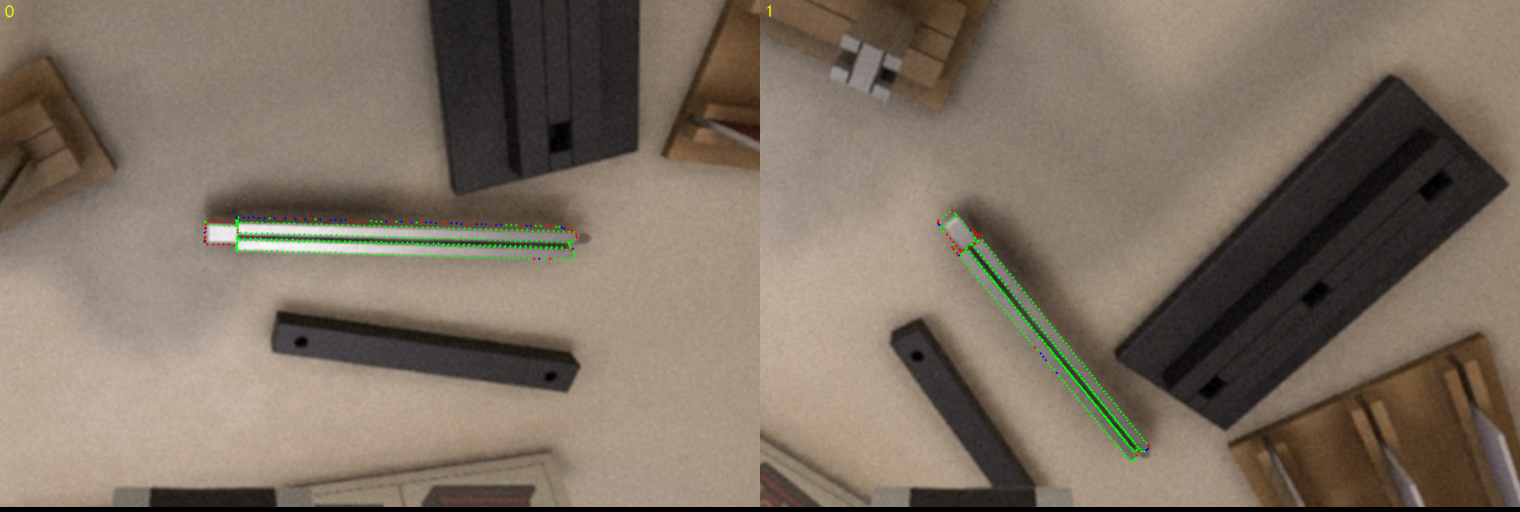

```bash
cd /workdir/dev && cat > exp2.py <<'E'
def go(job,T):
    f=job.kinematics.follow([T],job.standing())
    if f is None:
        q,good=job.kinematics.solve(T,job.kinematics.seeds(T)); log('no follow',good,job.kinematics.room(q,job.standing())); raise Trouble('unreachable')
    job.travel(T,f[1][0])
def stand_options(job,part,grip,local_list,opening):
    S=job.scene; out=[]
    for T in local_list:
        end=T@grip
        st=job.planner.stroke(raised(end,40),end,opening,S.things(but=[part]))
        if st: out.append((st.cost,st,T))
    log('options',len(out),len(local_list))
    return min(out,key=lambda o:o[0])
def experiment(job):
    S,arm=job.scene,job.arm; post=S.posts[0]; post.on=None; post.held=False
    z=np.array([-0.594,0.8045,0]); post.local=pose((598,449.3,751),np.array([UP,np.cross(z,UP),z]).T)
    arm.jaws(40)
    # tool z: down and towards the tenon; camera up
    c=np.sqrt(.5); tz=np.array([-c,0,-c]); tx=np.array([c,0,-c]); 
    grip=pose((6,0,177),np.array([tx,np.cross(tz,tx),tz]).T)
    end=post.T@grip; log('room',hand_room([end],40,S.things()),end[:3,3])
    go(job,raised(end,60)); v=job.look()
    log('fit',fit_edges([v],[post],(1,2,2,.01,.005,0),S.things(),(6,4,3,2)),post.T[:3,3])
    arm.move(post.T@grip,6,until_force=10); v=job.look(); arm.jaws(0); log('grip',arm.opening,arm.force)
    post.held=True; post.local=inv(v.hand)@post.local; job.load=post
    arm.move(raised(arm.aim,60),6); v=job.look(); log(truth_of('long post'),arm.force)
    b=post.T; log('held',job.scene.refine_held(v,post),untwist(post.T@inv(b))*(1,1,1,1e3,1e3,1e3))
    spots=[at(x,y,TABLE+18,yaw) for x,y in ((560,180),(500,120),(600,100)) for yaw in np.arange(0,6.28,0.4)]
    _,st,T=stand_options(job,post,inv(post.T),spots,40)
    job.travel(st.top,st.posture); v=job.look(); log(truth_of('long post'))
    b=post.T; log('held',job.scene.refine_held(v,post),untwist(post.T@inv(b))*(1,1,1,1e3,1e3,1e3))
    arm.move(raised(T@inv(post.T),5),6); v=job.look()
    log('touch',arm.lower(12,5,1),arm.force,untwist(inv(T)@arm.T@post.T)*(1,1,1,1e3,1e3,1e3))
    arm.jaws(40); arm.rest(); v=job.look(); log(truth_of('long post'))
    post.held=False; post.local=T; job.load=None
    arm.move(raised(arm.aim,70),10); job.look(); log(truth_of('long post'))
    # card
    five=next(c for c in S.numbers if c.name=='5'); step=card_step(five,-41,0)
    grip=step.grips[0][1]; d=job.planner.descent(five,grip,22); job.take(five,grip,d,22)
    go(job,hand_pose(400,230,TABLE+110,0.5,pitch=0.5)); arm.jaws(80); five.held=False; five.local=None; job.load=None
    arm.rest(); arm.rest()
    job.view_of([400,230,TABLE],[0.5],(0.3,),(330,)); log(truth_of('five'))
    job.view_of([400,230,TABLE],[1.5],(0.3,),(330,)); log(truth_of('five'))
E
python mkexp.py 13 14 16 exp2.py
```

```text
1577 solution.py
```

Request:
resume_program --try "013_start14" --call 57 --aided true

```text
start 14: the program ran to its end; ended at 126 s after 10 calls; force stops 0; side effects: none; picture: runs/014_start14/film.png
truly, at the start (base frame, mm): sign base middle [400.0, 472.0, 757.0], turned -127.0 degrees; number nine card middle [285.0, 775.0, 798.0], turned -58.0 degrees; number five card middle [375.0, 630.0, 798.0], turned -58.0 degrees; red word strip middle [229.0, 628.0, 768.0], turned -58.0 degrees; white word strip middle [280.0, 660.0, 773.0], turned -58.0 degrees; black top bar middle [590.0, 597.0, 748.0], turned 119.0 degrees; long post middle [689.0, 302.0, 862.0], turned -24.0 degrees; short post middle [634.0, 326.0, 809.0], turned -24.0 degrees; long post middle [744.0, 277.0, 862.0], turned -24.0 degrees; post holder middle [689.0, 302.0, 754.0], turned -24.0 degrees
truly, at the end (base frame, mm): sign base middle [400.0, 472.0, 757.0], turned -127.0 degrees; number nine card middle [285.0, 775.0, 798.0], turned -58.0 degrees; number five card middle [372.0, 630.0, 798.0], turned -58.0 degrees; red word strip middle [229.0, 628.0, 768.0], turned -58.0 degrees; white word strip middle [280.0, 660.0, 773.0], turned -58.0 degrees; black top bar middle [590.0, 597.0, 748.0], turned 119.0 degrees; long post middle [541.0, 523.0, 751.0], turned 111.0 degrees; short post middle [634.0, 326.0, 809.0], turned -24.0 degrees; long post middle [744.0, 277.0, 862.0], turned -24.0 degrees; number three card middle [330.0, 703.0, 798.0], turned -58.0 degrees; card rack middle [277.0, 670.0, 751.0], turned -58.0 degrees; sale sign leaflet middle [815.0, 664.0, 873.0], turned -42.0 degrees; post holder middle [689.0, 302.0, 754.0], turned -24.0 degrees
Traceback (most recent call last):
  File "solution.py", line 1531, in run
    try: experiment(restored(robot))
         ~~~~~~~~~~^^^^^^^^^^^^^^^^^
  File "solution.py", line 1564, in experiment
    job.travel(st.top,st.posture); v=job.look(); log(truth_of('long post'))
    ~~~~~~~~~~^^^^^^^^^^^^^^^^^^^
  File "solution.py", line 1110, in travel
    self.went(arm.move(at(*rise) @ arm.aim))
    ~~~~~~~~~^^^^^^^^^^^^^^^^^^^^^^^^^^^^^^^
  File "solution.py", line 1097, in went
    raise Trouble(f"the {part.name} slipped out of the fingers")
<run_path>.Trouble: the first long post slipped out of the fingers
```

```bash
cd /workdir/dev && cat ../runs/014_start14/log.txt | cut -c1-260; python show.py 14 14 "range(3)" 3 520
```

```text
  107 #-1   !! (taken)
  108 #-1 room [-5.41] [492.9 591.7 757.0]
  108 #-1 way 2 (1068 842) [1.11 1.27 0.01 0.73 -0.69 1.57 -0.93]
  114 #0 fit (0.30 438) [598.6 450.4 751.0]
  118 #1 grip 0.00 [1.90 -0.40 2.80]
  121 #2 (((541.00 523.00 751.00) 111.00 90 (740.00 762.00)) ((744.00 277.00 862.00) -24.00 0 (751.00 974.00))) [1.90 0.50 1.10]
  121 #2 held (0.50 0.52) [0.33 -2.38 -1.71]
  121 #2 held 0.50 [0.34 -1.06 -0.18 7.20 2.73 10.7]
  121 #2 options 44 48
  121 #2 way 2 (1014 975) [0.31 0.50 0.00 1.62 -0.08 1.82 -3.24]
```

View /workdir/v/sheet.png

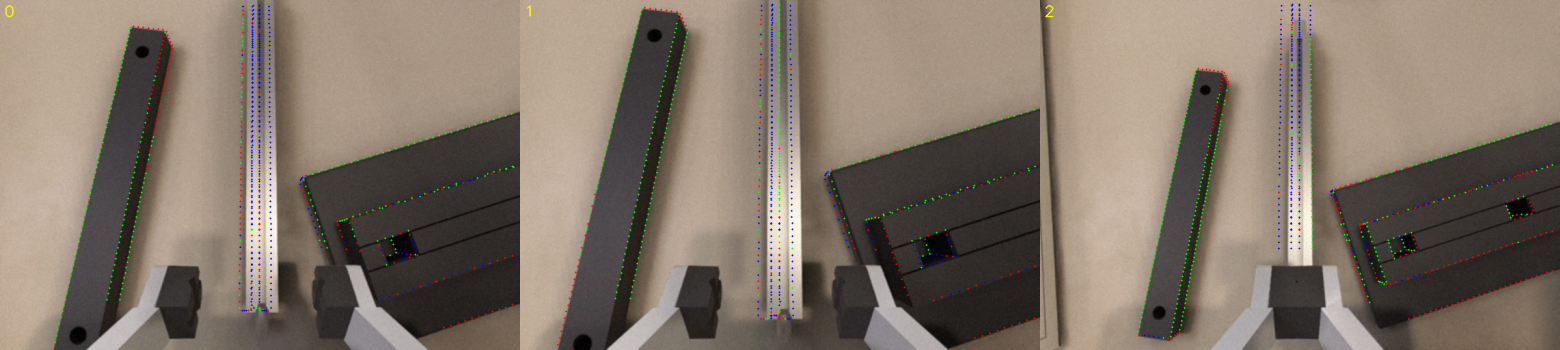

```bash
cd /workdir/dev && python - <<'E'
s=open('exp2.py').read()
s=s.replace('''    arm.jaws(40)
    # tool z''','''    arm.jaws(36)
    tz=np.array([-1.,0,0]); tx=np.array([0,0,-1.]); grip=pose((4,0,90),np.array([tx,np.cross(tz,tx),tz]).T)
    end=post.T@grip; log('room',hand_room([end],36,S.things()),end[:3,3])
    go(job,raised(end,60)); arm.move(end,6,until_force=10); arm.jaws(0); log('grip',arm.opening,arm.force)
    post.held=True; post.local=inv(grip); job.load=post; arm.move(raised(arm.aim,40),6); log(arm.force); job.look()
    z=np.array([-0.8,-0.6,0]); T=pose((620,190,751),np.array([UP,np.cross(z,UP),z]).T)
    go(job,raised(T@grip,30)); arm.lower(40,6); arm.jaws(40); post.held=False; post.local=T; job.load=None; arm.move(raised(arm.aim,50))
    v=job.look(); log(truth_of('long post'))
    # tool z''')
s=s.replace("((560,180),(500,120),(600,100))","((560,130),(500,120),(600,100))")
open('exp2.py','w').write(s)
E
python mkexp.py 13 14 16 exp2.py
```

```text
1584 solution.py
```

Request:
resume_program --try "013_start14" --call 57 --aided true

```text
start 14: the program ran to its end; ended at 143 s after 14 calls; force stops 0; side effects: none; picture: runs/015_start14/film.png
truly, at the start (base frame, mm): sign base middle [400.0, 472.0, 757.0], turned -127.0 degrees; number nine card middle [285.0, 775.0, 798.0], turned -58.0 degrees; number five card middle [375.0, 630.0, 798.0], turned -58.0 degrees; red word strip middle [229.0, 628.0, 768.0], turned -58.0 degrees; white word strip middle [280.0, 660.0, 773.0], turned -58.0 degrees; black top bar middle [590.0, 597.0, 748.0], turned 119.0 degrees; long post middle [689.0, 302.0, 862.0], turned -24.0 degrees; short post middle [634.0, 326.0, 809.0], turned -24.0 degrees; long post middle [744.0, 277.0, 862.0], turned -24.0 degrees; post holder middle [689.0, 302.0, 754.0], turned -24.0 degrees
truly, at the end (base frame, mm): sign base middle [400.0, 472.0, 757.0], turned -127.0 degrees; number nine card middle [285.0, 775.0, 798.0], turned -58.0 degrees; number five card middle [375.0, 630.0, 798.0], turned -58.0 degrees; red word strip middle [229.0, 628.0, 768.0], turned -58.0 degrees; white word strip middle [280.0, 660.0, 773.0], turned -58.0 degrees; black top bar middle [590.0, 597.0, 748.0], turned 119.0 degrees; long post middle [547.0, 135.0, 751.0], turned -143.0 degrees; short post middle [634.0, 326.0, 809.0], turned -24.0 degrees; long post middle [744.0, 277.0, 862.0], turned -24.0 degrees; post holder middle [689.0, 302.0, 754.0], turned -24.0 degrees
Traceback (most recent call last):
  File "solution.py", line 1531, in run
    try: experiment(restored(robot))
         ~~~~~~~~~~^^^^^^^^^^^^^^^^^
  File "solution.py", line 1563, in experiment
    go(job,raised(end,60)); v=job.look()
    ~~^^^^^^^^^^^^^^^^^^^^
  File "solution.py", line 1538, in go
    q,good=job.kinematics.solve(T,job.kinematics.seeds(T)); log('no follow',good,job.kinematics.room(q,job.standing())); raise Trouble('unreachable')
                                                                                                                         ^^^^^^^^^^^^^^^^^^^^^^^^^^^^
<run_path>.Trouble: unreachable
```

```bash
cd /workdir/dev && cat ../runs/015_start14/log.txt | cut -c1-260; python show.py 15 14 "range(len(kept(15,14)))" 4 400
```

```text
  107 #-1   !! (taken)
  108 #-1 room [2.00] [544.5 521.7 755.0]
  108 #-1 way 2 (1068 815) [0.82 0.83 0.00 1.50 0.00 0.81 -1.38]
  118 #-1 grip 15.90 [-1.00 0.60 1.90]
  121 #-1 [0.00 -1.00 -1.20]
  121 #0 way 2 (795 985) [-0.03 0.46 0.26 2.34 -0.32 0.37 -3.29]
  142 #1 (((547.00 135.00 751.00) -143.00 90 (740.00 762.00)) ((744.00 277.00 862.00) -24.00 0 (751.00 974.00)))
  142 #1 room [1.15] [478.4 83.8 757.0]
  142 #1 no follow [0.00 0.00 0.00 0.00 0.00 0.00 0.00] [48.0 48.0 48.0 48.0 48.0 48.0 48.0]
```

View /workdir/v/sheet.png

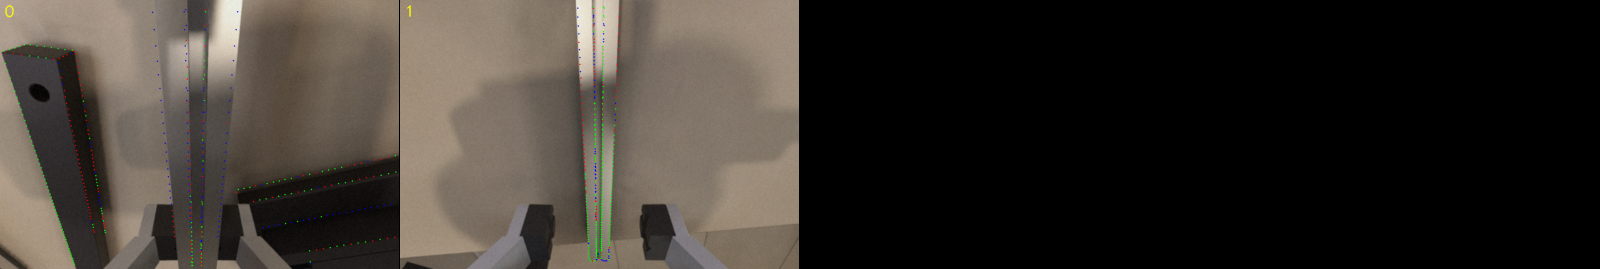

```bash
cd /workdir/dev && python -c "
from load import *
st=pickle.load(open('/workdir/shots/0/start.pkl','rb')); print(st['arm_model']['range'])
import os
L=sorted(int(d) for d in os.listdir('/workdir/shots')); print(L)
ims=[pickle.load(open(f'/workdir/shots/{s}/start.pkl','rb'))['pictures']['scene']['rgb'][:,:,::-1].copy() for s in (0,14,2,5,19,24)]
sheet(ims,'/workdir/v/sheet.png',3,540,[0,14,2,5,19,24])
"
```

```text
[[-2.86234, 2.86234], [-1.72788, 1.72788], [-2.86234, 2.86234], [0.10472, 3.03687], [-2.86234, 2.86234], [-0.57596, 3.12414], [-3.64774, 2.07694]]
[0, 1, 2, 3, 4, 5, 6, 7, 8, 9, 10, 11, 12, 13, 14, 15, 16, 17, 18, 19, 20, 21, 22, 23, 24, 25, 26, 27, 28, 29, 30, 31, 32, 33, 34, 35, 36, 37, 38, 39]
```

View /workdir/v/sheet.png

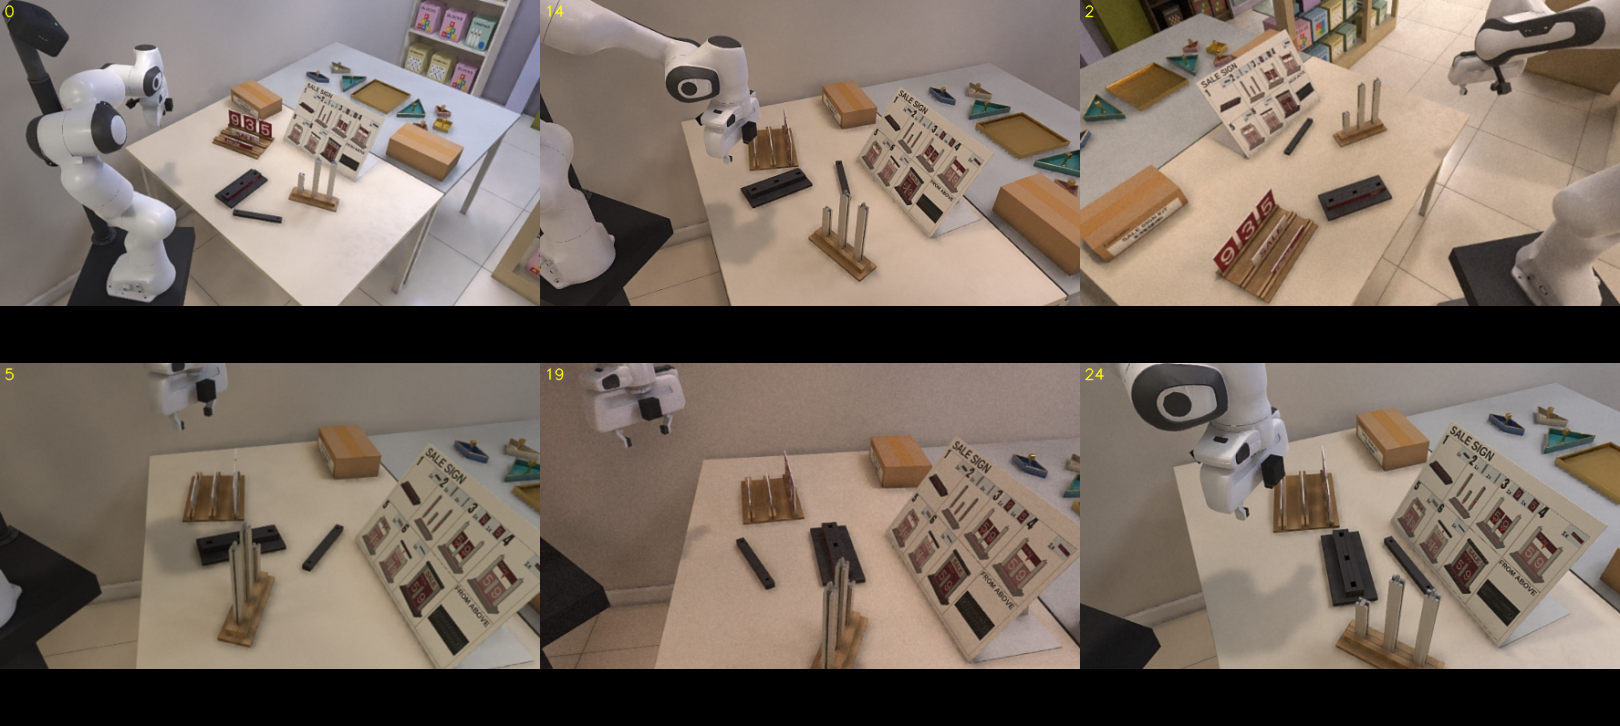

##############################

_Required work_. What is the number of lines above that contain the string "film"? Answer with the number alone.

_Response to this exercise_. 2